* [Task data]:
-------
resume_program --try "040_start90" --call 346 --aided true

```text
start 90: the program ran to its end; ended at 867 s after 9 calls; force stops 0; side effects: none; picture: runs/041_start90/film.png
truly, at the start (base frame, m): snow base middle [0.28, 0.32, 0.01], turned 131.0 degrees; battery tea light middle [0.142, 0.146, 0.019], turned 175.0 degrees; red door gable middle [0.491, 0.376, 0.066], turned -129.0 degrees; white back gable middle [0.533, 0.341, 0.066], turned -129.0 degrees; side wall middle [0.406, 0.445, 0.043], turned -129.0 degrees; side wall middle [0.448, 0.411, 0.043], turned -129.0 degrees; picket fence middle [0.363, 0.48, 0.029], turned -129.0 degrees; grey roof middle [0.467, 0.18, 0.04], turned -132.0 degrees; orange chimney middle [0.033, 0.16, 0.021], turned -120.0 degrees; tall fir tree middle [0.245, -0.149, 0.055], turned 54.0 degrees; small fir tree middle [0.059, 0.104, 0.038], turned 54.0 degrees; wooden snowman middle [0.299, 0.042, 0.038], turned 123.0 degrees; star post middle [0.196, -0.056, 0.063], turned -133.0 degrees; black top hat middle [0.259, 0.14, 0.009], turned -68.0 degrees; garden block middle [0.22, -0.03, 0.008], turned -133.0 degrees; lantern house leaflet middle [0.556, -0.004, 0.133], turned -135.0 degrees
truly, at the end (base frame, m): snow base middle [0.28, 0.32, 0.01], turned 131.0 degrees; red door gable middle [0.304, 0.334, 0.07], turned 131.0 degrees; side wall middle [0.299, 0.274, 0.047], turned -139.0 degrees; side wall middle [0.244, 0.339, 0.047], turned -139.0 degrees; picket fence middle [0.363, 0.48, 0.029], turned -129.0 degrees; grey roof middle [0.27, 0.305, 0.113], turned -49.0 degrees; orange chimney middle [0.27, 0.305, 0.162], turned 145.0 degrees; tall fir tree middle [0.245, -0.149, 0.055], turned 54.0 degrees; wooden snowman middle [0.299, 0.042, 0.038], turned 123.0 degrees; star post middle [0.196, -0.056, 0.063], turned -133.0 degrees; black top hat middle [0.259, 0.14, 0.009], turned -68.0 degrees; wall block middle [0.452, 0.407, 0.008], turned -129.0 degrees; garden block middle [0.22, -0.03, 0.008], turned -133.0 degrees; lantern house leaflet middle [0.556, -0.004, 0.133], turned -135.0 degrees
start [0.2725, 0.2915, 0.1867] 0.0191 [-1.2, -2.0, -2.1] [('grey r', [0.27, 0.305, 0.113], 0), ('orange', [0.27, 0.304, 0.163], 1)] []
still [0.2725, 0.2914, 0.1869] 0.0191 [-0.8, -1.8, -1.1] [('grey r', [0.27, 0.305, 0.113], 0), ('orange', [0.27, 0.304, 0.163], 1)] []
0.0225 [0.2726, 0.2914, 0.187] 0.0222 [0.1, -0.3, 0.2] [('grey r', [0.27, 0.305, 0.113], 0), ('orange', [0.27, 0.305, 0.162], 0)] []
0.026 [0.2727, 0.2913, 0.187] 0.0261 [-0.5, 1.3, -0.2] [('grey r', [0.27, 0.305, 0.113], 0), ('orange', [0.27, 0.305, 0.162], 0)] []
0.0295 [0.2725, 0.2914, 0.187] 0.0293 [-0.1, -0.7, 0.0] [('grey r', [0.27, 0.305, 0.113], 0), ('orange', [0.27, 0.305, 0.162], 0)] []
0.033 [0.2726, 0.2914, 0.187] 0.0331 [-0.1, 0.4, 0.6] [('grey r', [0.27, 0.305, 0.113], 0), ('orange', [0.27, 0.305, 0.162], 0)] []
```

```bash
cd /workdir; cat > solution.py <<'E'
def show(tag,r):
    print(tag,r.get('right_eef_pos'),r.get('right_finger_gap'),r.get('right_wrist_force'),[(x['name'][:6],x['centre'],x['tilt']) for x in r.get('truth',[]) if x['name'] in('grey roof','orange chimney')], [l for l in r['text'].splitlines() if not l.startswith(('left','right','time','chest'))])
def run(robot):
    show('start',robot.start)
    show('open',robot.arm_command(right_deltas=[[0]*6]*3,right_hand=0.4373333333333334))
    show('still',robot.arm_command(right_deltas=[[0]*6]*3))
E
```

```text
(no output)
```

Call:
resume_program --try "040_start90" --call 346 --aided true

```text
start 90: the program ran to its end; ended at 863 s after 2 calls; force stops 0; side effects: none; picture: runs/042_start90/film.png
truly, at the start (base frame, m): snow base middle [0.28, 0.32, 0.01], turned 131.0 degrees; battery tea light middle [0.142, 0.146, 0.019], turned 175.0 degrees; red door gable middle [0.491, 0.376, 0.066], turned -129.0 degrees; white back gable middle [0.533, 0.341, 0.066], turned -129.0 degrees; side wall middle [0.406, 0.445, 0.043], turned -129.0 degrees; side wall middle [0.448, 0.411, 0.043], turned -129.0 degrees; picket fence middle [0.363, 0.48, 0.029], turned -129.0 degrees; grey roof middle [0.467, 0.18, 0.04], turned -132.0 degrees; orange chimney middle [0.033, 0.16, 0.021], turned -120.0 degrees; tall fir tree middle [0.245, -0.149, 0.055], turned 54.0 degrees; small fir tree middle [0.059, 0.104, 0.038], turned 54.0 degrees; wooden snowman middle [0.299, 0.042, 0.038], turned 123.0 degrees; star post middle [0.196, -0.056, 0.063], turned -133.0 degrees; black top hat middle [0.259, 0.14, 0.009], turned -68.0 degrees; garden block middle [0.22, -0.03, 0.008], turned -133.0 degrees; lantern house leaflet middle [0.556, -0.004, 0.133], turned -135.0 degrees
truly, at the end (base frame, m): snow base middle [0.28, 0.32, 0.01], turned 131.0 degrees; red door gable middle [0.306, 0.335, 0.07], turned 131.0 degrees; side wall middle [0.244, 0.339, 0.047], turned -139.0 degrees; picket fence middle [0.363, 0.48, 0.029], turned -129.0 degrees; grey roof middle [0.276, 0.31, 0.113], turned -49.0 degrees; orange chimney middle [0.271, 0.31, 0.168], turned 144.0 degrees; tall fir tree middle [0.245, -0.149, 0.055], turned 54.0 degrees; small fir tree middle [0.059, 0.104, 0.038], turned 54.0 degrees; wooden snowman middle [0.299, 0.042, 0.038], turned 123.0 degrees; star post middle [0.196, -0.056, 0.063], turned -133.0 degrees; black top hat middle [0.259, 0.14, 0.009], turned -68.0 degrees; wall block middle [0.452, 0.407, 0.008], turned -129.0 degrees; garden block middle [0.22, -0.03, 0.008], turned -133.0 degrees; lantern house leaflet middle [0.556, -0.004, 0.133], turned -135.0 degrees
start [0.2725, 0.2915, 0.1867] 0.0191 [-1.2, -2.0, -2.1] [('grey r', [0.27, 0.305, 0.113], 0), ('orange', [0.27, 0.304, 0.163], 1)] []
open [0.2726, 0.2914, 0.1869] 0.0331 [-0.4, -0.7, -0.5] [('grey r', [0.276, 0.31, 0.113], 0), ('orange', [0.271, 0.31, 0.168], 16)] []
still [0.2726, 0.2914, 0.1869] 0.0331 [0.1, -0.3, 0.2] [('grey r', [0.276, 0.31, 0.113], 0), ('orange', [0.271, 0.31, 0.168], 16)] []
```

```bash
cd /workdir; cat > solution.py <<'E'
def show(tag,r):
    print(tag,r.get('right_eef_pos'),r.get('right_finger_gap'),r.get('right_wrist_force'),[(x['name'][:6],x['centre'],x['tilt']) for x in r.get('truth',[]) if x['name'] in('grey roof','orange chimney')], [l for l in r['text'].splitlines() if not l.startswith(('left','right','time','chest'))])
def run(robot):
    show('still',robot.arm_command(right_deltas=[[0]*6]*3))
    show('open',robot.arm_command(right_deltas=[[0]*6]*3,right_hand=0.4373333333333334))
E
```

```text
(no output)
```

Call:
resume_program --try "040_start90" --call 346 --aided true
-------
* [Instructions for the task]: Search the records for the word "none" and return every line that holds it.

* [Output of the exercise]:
start 90: the program ran to its end; ended at 867 s after 9 calls; force stops 0; side effects: none; picture: runs/041_start90/film.png
start 90: the program ran to its end; ended at 863 s after 2 calls; force stops 0; side effects: none; picture: runs/042_start90/film.png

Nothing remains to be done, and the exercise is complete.